The best advice for someone aging solo and looking for a fulfilling elderhood is to do it in a community, yet we make “community” so difficult to accomplish. Loneliness has become an epidemic (Killeen, 2002) and the kind of community that most people want, where everyone pitches in to support one another and provide help in times of need, has become a thing of the past. Or at least this seems to be true in the United States; many such communities still exist in other countries. Cohousing offers a modern path to recreate that kind of community. The cohousing movement—both intergenerational and senior cohousing—is a proven way for these kinds of supportive communities to exist in the United States. Included here is the story of how one cohousing community was built, from the ground up, with passion, determination, and a steady eye on the future.

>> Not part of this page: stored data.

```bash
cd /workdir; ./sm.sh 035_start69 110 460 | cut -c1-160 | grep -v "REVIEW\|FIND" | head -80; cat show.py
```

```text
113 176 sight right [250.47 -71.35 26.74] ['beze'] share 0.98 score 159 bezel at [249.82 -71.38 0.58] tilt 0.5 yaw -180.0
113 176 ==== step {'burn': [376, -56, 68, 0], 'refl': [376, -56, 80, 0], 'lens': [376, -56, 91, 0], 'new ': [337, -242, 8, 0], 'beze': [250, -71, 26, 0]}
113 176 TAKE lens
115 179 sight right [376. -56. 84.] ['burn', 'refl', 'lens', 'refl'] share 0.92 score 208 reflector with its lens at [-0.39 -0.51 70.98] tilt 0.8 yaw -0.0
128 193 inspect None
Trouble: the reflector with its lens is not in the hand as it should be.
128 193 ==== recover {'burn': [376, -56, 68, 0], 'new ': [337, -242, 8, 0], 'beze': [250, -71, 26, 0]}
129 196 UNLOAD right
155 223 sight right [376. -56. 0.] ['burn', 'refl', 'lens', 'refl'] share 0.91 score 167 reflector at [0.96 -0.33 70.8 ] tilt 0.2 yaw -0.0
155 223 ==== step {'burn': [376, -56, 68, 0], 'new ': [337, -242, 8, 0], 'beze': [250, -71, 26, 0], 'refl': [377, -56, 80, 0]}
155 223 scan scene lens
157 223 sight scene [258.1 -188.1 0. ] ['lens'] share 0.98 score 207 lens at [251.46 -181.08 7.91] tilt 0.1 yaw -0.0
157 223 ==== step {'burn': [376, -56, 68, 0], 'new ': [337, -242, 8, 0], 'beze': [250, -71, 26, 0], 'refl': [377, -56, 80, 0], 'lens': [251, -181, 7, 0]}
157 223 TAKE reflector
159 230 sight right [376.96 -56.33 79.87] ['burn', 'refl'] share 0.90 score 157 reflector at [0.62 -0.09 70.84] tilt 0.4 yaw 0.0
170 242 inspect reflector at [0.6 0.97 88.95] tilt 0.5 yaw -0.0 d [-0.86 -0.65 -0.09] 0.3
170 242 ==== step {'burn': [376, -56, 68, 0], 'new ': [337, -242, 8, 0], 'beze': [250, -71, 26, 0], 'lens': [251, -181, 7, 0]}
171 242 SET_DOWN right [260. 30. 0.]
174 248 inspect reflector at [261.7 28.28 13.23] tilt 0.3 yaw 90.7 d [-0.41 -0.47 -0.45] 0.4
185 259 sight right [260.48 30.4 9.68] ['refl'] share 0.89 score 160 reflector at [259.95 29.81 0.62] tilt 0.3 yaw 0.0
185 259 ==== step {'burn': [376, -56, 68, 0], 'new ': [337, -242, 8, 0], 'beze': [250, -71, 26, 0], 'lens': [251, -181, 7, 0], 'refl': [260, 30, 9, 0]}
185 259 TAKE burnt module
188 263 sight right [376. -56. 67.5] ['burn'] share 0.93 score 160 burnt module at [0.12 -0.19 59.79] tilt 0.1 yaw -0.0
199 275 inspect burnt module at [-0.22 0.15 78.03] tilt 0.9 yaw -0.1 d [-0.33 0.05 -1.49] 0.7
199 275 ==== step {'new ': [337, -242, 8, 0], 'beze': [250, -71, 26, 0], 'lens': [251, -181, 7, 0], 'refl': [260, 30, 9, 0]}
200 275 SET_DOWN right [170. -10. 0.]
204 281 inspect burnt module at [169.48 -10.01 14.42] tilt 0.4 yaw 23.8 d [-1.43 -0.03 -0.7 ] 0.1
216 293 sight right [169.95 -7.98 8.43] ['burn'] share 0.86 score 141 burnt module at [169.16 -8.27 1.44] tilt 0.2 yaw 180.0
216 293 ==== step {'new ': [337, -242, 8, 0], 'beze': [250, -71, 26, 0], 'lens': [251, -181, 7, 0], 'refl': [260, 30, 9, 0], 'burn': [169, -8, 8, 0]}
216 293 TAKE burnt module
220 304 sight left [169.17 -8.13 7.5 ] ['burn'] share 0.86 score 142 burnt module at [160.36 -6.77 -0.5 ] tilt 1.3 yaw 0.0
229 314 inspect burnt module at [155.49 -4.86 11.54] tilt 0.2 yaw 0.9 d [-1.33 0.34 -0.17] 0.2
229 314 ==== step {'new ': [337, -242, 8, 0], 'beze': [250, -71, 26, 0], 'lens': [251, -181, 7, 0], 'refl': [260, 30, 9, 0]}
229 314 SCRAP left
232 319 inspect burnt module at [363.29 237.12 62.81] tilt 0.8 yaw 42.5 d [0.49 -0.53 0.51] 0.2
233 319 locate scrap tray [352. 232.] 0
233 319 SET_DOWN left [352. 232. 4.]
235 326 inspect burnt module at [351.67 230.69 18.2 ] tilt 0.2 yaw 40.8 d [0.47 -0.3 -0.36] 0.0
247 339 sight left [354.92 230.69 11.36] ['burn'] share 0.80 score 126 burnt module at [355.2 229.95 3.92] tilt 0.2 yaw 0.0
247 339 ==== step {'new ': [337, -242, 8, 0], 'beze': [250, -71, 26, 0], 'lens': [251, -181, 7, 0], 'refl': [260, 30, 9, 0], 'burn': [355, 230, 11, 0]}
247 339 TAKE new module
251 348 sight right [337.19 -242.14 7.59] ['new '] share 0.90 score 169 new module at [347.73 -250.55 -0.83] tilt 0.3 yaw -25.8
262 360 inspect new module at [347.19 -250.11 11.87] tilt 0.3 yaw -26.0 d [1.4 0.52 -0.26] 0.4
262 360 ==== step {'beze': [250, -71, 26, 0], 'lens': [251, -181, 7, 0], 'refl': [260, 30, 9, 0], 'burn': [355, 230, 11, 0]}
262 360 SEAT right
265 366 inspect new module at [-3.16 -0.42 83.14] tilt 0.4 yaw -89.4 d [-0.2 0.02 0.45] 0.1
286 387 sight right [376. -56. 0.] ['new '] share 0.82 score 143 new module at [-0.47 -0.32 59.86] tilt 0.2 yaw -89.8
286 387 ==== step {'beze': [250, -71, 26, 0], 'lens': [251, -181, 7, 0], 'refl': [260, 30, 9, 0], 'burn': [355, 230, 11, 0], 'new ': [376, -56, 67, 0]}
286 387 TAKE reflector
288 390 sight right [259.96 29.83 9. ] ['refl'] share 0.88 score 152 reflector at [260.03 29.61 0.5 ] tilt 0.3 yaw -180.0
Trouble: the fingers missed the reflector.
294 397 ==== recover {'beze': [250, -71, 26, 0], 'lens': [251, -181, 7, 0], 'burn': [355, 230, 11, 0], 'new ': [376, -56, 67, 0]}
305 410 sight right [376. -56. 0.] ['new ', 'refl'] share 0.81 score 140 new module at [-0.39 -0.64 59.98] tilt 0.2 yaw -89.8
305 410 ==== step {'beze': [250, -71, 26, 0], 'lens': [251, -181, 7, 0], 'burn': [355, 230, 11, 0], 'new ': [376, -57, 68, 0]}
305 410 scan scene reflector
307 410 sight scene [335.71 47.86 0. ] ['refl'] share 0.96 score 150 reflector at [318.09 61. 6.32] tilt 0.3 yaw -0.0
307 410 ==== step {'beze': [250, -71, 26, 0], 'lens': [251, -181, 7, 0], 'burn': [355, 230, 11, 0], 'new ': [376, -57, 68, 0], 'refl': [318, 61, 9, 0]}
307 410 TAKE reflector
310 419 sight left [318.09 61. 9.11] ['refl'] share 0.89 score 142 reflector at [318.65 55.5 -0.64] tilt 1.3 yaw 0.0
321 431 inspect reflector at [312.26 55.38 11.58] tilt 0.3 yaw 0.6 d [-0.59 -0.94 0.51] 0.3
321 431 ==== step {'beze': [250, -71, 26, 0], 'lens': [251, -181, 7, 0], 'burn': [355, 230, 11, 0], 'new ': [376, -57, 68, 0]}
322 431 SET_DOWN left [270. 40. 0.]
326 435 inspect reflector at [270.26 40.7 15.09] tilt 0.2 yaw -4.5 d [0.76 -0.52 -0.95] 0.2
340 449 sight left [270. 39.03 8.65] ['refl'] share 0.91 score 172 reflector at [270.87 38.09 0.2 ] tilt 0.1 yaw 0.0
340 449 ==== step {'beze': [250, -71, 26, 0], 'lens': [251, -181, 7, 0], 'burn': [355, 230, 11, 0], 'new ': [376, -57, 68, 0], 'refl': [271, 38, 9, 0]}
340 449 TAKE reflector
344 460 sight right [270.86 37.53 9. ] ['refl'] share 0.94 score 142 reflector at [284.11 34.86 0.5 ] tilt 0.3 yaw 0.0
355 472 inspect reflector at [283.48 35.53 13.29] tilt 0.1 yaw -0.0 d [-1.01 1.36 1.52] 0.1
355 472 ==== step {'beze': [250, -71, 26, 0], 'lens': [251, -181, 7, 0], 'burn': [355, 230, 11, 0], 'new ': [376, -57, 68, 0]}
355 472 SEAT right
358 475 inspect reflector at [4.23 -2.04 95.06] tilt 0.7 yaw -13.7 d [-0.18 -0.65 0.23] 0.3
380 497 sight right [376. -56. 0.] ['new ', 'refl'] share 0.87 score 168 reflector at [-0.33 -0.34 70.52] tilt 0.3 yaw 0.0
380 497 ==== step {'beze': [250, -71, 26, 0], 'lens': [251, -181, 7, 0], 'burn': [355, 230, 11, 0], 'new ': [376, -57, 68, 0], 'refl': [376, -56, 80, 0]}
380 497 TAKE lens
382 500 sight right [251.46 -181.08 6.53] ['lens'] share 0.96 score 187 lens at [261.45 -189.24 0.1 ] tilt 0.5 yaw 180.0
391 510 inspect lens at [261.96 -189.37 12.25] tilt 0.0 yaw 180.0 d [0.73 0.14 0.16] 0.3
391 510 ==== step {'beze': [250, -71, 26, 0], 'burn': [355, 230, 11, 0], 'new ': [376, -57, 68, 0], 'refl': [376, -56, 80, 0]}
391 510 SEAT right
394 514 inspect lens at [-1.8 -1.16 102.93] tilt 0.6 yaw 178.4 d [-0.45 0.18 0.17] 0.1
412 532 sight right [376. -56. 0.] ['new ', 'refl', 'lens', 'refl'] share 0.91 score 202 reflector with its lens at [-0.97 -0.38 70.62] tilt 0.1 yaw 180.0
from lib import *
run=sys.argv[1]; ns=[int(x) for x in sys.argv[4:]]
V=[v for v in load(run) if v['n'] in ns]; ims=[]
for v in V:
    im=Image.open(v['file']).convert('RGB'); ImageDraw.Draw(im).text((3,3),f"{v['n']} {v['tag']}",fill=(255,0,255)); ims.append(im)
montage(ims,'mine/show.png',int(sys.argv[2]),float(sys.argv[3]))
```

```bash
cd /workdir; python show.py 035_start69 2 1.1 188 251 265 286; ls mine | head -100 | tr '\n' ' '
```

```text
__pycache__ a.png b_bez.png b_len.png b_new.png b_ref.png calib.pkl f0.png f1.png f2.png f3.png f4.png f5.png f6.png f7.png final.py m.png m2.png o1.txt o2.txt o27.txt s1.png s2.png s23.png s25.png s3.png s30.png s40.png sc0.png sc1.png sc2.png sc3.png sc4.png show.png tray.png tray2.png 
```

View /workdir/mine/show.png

Searching for Community ... Combating Isolation

As we age, in the absence of good non-institutional care, we fall back on the single-family house (aging-in-place), where we have complete privacy but also ultimate seclusion. The University of California San Francisco has chronicled that 40% of older adults are lonely—both when solo and in pairs—and that it takes 10 years off of their lives (Dreher, 2020). Loneliness is now a widespread pathology. How does community combat isolation and what kind of community is right for us?

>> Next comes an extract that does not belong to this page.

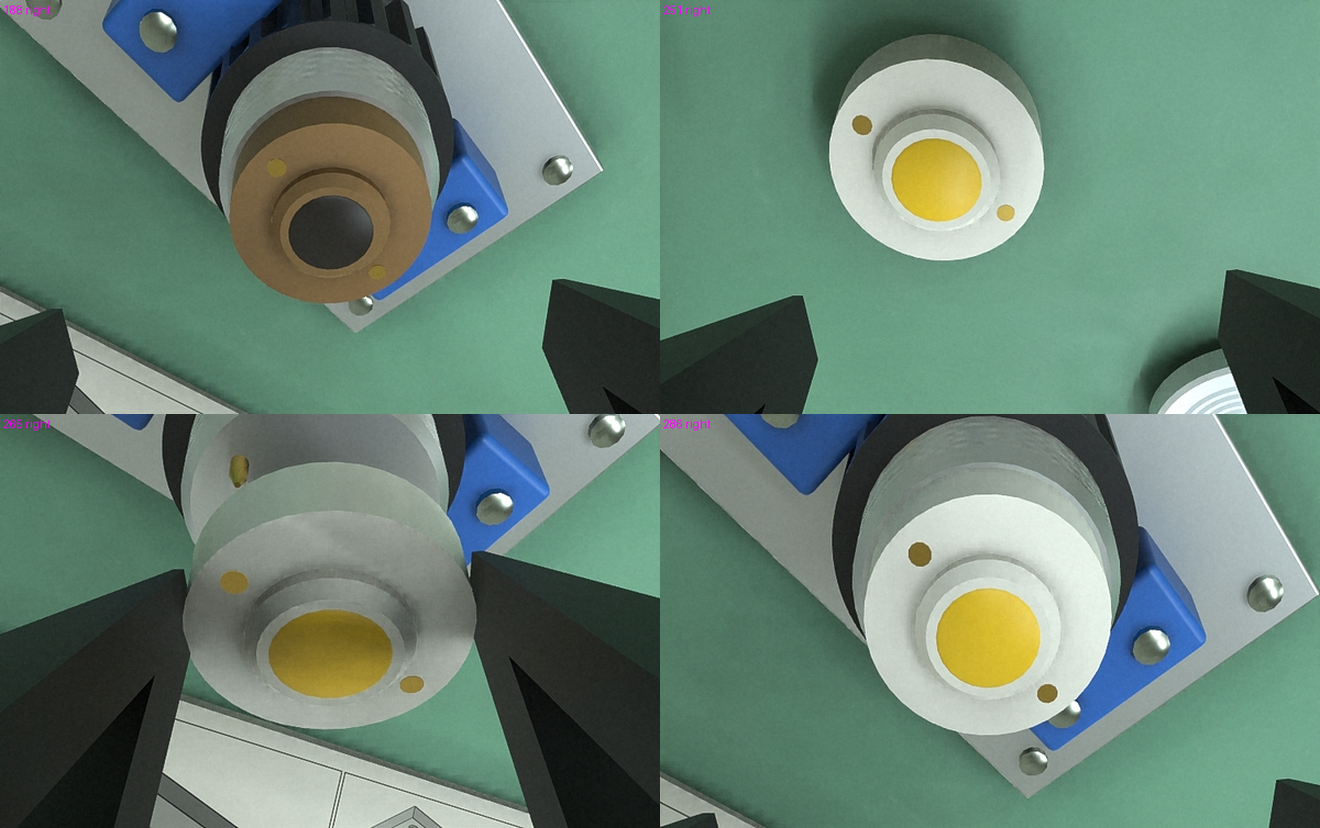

The answer could be: A community where you are in absolute control of how much togetherness and how much solitude you have. Even better, a community where you know, care about, and support your neighbor, and vice versa. In a cohousing community, you have as much community as you want, and as much privacy as you need, and you are an active participant in the structure and style of your life. That’s the kind of community that cohousing provides.

The Price of Isolation and America’s Fierce Fight for It

Some isolated elders argue that they have adjusted to their aloneness. They have their routine, their favorite shows, their walks, and their small network, although this will become increasingly challenging as they settle into a later life alone. Perhaps they prefer to be alone, but we now know the devastating impact of isolation on one’s health, and there is no pill or procedure a doctor can prescribe to remedy it. Too many older adults admit to going to the doctor just to be with another person.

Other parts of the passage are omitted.